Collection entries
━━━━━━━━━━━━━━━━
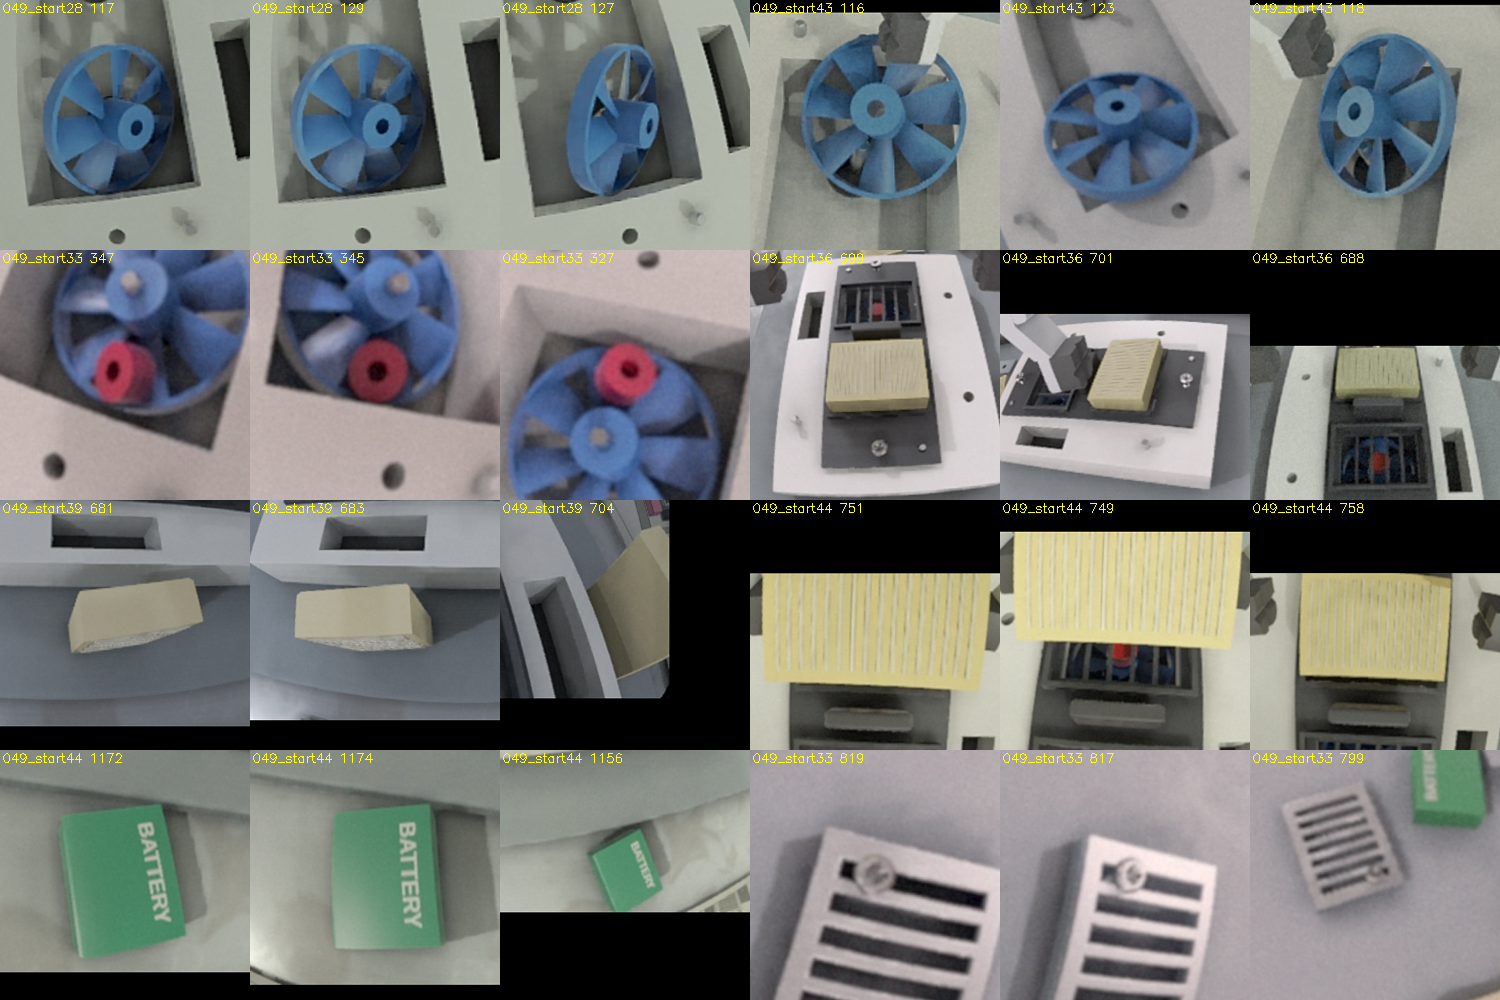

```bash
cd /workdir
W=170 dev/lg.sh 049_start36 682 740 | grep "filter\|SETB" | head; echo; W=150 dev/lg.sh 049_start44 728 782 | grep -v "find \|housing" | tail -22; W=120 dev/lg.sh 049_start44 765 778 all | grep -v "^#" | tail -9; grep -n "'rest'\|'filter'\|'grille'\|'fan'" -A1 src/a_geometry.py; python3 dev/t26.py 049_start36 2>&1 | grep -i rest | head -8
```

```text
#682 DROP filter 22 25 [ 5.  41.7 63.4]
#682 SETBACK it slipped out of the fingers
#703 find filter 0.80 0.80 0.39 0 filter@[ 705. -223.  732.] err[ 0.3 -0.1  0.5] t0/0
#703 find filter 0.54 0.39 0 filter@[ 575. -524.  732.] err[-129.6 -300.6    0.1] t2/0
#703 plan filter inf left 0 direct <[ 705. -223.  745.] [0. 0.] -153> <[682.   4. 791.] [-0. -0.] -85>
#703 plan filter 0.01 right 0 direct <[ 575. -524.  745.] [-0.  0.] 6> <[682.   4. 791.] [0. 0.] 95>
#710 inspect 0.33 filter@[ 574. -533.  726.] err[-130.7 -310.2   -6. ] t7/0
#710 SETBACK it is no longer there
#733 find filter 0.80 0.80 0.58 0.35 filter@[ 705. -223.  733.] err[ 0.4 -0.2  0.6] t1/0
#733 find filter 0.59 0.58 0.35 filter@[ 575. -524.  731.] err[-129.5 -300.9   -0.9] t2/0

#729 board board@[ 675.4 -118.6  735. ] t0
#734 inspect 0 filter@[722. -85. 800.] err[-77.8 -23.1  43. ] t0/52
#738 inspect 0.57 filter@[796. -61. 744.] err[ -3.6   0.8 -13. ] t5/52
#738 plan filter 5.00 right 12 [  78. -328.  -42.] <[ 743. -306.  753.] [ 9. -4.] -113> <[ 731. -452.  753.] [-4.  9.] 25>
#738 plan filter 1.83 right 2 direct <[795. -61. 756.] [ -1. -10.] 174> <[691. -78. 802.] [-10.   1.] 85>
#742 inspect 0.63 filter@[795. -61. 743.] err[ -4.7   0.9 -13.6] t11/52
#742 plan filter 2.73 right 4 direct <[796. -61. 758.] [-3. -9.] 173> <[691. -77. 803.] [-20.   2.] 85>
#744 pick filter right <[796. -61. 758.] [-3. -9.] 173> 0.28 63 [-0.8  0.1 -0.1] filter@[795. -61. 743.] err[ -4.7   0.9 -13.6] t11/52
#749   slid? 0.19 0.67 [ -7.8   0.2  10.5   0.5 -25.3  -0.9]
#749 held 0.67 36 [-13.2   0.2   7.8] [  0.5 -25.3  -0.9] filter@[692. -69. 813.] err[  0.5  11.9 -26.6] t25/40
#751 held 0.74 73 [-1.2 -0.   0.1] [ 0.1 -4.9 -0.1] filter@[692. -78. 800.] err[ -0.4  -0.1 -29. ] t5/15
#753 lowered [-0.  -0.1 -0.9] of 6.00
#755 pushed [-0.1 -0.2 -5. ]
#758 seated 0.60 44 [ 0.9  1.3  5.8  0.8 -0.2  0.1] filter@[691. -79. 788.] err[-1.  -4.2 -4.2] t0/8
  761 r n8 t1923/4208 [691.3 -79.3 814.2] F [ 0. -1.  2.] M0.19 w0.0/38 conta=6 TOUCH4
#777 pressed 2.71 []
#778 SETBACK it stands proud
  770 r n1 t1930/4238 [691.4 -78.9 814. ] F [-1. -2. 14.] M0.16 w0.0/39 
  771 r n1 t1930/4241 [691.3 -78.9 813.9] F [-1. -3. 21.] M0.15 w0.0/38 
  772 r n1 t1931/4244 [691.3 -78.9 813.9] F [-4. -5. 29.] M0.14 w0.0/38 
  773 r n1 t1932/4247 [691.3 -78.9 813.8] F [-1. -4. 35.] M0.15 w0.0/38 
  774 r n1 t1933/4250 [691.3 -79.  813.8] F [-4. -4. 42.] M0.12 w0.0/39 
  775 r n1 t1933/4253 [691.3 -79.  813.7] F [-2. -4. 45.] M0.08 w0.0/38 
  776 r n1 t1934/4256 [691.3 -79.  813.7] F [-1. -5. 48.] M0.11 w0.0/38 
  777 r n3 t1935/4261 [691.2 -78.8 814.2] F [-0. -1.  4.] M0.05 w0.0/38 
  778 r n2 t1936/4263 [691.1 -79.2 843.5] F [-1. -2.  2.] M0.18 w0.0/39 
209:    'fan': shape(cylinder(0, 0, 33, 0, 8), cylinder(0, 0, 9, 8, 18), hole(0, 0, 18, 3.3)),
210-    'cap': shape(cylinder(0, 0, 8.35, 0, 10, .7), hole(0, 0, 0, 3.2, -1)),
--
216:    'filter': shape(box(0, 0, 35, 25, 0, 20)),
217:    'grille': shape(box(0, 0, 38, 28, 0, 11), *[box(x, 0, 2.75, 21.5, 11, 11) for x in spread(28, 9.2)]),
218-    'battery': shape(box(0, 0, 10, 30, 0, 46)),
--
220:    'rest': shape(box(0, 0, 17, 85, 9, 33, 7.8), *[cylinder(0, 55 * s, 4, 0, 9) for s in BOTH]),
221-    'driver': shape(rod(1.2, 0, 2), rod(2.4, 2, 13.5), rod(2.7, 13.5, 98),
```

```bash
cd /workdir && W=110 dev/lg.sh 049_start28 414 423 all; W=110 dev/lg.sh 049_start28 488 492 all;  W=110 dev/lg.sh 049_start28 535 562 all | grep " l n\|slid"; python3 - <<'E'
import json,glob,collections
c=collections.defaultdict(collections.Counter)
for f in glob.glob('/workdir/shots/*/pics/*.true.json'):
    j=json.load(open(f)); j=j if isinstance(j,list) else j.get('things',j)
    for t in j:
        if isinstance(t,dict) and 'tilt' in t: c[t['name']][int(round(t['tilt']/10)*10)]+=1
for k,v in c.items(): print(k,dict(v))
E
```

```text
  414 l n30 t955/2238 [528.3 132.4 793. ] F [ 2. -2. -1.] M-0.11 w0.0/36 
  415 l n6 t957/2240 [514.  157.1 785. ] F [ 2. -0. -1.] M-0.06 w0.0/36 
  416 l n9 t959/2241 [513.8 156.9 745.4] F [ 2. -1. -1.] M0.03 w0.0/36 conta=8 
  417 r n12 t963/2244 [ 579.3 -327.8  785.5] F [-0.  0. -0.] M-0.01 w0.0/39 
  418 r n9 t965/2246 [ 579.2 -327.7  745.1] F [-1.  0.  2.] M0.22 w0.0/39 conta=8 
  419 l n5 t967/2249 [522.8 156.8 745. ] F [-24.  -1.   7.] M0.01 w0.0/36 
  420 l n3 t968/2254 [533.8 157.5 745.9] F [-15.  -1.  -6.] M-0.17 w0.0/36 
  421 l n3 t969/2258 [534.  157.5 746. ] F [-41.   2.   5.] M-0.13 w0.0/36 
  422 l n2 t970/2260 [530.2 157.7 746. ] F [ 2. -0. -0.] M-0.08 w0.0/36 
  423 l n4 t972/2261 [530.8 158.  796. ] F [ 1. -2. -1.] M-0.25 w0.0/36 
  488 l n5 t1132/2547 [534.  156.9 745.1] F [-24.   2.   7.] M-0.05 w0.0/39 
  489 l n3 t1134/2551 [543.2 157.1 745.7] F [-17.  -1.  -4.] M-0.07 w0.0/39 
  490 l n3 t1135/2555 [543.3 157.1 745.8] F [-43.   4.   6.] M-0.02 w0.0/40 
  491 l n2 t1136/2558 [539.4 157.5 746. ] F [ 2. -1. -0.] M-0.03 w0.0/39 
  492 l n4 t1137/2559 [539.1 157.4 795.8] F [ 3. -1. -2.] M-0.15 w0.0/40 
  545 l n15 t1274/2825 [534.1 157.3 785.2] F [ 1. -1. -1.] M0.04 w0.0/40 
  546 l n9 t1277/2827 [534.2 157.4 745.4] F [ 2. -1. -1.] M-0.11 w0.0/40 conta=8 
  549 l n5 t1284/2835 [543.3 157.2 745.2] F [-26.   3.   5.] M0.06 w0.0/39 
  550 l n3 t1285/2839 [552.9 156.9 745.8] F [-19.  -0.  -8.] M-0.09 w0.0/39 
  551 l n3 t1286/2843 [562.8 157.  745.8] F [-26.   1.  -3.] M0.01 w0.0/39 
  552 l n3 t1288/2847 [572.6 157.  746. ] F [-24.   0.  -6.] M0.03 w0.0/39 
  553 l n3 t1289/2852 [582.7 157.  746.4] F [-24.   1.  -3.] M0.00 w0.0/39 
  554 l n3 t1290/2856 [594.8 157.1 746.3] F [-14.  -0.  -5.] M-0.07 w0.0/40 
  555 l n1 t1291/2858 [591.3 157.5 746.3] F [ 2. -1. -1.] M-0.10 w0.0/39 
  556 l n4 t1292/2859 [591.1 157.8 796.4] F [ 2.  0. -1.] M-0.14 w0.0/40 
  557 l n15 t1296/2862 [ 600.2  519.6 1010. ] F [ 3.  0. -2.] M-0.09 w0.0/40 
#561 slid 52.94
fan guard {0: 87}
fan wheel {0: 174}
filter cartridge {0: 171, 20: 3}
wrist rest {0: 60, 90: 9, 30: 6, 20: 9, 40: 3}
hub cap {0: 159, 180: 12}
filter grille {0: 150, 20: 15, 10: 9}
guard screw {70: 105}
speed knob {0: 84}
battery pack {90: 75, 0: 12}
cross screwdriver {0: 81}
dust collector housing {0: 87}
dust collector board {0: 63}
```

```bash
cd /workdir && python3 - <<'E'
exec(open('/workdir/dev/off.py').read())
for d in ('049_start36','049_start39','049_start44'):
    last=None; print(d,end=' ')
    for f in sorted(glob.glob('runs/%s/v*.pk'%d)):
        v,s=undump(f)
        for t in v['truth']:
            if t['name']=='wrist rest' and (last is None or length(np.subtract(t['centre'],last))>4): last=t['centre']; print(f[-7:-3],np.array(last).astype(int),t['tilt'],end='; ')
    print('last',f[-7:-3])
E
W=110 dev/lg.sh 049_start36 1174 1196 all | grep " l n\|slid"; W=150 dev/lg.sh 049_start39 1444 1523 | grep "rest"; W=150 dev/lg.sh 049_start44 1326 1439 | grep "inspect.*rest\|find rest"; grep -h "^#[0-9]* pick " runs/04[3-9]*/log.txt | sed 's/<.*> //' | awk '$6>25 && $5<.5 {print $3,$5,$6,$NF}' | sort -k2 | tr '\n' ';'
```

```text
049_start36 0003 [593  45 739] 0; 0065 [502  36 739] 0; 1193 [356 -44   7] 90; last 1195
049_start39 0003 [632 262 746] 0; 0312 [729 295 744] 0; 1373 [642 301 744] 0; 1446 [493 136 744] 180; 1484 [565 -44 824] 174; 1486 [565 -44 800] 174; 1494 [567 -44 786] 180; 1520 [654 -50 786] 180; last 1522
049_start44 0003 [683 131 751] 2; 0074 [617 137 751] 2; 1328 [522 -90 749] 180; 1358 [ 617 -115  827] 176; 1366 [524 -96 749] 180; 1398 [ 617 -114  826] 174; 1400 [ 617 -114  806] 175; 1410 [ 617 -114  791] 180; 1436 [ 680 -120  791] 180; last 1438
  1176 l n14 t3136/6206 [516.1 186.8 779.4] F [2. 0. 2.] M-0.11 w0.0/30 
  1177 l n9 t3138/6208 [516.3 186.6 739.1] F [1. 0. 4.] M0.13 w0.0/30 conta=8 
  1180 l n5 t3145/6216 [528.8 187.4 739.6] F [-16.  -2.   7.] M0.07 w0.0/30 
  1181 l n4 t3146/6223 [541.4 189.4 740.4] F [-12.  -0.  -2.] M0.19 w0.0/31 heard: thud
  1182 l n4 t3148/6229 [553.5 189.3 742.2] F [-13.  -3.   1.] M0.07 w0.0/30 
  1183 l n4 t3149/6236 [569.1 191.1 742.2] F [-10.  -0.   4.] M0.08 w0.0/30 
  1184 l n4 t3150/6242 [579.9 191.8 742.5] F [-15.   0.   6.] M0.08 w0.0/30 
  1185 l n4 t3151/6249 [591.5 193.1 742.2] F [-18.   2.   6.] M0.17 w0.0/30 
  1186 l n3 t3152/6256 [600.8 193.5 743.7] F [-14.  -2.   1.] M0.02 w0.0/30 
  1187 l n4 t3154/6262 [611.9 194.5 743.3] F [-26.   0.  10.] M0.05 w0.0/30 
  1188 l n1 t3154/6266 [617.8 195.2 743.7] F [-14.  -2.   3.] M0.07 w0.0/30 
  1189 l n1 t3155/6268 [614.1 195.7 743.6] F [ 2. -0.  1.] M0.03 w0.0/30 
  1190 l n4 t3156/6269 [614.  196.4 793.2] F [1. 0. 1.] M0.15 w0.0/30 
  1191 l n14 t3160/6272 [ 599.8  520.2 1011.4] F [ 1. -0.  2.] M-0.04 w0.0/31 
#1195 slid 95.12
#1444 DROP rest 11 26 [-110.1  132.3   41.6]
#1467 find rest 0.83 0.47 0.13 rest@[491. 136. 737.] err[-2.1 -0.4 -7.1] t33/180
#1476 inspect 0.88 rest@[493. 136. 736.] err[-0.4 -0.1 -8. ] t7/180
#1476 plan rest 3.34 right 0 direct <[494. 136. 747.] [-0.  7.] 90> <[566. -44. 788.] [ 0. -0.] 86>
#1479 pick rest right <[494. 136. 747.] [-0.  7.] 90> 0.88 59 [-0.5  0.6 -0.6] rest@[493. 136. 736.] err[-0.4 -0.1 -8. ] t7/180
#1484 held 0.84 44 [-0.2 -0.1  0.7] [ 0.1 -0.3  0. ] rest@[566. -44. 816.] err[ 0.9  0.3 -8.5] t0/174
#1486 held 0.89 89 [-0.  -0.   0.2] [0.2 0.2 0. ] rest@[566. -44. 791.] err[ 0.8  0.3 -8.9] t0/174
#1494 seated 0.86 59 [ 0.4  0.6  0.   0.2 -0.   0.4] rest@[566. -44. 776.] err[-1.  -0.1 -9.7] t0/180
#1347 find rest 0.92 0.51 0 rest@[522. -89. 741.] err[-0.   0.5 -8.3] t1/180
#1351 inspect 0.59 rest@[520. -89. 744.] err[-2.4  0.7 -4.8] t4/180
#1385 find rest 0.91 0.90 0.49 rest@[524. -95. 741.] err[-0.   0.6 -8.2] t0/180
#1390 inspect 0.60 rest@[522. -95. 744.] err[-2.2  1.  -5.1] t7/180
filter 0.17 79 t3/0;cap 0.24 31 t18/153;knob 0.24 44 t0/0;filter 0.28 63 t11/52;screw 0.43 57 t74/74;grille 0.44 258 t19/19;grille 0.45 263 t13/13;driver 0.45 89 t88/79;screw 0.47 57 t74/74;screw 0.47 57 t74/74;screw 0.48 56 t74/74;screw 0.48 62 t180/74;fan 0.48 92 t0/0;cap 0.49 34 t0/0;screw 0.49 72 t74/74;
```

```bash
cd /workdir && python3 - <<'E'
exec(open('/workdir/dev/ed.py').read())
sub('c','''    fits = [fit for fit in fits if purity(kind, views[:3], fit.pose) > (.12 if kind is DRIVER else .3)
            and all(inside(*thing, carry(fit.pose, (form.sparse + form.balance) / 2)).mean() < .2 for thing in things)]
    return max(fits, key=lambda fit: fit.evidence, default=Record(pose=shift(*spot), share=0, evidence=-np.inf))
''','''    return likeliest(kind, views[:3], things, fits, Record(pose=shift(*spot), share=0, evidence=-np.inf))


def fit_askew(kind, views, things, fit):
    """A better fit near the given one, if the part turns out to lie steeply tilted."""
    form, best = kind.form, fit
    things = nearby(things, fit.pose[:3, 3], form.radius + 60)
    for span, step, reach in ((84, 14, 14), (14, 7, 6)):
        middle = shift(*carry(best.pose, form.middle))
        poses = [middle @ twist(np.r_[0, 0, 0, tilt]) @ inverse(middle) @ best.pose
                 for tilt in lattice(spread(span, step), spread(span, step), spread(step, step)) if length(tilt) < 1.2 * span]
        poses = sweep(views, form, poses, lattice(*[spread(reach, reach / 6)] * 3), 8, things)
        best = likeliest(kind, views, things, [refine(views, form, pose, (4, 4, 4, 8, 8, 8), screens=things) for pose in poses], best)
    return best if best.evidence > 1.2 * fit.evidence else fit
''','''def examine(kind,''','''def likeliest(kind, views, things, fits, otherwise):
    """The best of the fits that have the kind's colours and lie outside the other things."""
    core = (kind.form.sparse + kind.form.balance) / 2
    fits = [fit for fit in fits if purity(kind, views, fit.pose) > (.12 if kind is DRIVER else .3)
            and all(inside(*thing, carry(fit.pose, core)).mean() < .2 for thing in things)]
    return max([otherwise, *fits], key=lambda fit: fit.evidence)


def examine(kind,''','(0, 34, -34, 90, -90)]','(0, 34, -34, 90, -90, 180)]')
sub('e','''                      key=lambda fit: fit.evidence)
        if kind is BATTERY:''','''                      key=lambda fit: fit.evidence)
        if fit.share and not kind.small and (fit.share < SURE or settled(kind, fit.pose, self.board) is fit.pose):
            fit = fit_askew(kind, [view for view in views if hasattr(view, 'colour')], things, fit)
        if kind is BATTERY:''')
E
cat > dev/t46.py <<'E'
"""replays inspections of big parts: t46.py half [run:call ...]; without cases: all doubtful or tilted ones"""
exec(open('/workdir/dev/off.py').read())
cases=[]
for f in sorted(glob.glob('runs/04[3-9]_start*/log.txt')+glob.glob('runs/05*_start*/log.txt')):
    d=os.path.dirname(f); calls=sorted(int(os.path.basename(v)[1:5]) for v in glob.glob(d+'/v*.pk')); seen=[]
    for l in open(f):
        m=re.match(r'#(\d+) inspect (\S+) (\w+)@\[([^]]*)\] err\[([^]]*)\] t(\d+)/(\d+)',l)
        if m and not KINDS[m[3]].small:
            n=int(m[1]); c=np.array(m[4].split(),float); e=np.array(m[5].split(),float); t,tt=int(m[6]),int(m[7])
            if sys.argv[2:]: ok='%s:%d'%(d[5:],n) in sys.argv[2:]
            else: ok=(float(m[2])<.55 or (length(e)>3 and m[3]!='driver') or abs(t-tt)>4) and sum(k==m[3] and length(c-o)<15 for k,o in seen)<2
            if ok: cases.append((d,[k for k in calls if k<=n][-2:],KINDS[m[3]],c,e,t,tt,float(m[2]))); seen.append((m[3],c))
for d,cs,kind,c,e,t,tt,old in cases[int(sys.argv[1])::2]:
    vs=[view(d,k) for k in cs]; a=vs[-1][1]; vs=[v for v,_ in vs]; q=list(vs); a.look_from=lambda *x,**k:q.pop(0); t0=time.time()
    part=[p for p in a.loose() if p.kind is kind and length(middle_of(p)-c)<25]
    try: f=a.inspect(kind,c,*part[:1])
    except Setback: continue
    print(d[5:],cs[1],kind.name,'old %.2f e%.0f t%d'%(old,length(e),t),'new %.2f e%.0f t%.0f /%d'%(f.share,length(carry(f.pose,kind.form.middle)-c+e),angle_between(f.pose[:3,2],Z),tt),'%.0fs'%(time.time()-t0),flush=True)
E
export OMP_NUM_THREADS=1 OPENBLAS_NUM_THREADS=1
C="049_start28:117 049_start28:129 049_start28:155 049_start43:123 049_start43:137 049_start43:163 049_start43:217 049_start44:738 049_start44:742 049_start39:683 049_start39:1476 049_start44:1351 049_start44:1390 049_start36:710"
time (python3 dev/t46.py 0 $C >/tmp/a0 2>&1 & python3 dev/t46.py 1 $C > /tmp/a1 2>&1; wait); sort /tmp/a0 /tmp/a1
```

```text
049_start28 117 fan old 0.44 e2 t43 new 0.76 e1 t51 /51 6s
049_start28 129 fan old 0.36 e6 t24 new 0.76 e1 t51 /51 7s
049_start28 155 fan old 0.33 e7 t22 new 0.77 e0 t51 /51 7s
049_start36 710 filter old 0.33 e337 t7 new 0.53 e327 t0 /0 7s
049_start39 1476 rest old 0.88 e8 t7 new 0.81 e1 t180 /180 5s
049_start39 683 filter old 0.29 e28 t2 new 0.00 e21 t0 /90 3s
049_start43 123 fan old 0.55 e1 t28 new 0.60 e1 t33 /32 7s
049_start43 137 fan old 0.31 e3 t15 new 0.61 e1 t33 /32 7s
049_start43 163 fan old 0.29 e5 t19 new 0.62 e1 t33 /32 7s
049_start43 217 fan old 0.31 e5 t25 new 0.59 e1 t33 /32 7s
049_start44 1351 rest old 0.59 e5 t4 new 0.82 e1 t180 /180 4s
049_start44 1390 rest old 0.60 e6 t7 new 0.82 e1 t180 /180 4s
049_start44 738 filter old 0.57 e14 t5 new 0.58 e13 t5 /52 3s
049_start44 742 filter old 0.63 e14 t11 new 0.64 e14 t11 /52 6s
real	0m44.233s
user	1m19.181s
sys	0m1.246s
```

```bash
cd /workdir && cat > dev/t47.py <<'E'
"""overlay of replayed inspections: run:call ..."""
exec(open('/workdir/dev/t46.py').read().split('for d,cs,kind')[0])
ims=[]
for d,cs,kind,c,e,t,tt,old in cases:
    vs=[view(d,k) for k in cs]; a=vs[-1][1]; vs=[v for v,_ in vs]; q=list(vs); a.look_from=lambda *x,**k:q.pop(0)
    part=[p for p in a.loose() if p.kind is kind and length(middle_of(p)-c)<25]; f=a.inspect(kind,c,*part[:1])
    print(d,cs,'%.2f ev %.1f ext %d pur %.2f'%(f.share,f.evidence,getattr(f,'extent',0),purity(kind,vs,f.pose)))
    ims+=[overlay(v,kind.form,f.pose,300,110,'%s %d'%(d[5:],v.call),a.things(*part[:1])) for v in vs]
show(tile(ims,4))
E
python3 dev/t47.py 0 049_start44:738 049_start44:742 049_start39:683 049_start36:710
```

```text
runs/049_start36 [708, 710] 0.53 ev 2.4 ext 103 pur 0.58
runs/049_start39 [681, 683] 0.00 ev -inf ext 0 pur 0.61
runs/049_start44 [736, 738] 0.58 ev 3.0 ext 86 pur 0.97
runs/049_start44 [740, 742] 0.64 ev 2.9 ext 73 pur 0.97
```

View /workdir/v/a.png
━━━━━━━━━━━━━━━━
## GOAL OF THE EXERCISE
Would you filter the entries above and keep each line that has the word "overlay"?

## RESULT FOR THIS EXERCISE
"""overlay of replayed inspections: run:call ..."""
    ims+=[overlay(v,kind.form,f.pose,300,110,'%s %d'%(d[5:],v.call),a.things(*part[:1])) for v in vs]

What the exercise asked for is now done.